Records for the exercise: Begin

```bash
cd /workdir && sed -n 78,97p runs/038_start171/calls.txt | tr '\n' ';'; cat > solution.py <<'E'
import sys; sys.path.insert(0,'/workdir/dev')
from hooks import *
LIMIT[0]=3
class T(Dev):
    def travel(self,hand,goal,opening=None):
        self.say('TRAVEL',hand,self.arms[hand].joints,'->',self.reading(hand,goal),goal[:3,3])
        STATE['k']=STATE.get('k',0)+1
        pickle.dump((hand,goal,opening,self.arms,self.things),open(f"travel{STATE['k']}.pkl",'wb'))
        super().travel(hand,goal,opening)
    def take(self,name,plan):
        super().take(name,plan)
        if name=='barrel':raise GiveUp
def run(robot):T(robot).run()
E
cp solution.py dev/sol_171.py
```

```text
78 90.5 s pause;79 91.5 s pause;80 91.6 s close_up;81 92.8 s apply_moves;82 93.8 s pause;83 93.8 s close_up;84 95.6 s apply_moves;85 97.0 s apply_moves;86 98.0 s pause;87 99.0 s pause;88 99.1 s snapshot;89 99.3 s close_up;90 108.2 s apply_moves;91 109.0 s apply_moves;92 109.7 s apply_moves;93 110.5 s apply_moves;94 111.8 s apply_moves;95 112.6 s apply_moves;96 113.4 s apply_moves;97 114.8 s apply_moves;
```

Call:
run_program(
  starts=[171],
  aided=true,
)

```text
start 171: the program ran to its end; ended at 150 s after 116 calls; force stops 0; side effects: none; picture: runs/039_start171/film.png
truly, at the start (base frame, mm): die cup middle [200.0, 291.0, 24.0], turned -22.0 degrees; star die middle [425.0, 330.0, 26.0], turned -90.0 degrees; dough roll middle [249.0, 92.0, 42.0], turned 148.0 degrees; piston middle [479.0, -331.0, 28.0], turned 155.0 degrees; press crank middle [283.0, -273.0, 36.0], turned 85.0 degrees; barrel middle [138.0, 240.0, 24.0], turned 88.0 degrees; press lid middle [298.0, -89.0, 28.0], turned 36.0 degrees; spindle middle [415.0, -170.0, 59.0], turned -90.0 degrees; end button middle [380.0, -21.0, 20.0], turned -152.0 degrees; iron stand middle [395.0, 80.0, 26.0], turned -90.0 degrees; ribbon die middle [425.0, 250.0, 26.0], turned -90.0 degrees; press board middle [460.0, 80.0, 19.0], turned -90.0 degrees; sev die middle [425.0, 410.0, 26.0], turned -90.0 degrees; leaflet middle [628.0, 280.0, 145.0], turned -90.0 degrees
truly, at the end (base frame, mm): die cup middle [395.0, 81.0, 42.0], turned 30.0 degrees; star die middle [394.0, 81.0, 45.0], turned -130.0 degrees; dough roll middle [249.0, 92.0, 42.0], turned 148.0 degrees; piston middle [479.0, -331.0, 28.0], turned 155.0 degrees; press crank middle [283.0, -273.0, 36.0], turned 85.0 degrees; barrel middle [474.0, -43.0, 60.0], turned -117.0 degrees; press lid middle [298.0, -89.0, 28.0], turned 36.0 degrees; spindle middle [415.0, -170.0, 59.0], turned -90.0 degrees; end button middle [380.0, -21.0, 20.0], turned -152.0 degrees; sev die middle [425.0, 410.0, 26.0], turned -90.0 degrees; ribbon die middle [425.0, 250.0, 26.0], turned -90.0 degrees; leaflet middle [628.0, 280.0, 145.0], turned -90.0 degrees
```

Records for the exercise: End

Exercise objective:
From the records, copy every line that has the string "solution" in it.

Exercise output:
cd /workdir && sed -n 78,97p runs/038_start171/calls.txt | tr '\n' ';'; cat > solution.py <<'E'
cp solution.py dev/sol_171.py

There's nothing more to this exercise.